A UNESCO-backed micro-credit program is helping poor Jordanian women to start up business and educate their children.
How do you get forty goats? You buy ten, tend them well and wait! That's the secret of success of Radia Saoud from Hashimiyya village in the Ma'an region of Jordan.
With a family relying on her to improve its life-style and cater for its educational needs, Mrs. Saoud sought a loan from the Microcredit Program for Children in Need, a joint project of the Noor Al Hussein Foundation (NHF) and UNESCO. Using an initial loan of $850, she began to raise goats. Carefully farming the animals, her original ten soon multiplied fourfold. The milk from the goats has not only improved her own nutrition and that of the children of her eleven member extended family, but she also has enough leftover to sell for additional cash. Now, she has expanded her business through goat trading.
Mrs. Saoud's story is just one of the many successes of the Children in Need Program, launched two years ago with $500,000 from UNESCO. Through careful placement of microcredit loans, the Foundation has given hope to hundreds of families throughout Jordan. It concentrates on implementing new model projects that enhance the lives of women and youth.
"NHF trains and empowers women for ownership and self-management of their small enterprises" says Executive Director, Dr. Sima Bahous. The evidence shows that benefits from these businesses flow on to children through better educational opportunities and increased health standards.
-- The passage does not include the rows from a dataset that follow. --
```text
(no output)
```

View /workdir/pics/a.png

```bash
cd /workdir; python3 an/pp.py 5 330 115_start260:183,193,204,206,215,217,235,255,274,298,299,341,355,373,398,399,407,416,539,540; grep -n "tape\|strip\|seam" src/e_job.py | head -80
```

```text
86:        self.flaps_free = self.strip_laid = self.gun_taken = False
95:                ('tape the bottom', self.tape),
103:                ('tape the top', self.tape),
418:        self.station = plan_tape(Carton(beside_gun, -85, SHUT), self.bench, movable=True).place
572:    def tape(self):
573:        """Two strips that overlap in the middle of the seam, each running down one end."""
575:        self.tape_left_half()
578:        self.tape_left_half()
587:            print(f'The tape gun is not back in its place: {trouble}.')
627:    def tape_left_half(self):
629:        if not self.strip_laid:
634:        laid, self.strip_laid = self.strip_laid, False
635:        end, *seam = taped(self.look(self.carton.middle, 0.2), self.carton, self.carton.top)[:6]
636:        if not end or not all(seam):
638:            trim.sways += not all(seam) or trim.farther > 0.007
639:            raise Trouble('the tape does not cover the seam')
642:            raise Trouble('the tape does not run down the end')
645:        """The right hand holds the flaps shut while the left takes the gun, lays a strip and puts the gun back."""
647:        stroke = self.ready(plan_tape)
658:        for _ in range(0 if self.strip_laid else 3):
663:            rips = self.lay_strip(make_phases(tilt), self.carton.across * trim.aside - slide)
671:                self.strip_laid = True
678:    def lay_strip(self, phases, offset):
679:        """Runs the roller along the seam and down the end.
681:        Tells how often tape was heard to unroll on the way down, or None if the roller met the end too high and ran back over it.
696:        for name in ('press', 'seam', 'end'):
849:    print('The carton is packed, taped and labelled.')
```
In the Inbid Governate in the north of the country, Manal Mahmoud Daki-Lah heard of the microcredit program through the Mother's Club in Himma village. Based on her training as a hairdresser, she borrowed $700 and established her own beauty salon. She is now training other women. The business is making a profit and Mrs. Daki-Lah uses the cash to improve her family's life-style and the education of her children.
Further south in Karak, Muntaha El Awasah, from That Ras village, used her loan to plant medicinal herbs, such as Thyme, which she sells directly to merchants in the nearby city. In a neighboring village, Najah Sulaiman Al-Haddar supports her six children through a sewing and embroidery enterprise she started with a $700 loan from the NHF/UNESCO project. Now she has not only taught other women and girls in the village how to embroider, but she also employs them to sew items as her business continues to expand.
With a 15-year record of community work in Jordan, the NHF has pioneered a number of innovative projects that have served thousands of needy families. The microcredit program for Children in Need is targeting seventeen villages, which form part of NHF's Quality of Life project. "For the first time in Jordan and the region" says Dr Bahous, "development projects are fully handed over to the communities."
Village Loan Committees process microcredit applications, thus ensuring that villagers themselves have full participation in the program. The average overall repayment rate of loans is a healthy 84%, with some villages achieving a payback rate of over 90%. Loan recipient families must have at least two children. More usually, it's over four. Although Jordanian women are, traditionally reluctant to seek loans and establish small businesses, NHF's microcredit trainers make special efforts to encourage them to put forward applications. Thanks to the program, women entrepreneurs now also own bakeries, grocery shops and other enterprises. NHF helps them to sell their handicrafts, rugs, embroidery and other goods locally and internationally, through a product marketing division.
Dr. Bahous is pleased to see villagers taking control of their own destinies. "NHF prides itself not on how many projects it administers" she says, "but by how many projects it has actually handed over to local communities."
Field evaluations of the Children in Need microcredit program have shown a marked improvement in the quality of life of beneficiary youngsters and families, especially in their hygiene, health and nutrition. NHF's innovative strategy for rural families is, clearly, delivering results, which also impact on better educational achievements.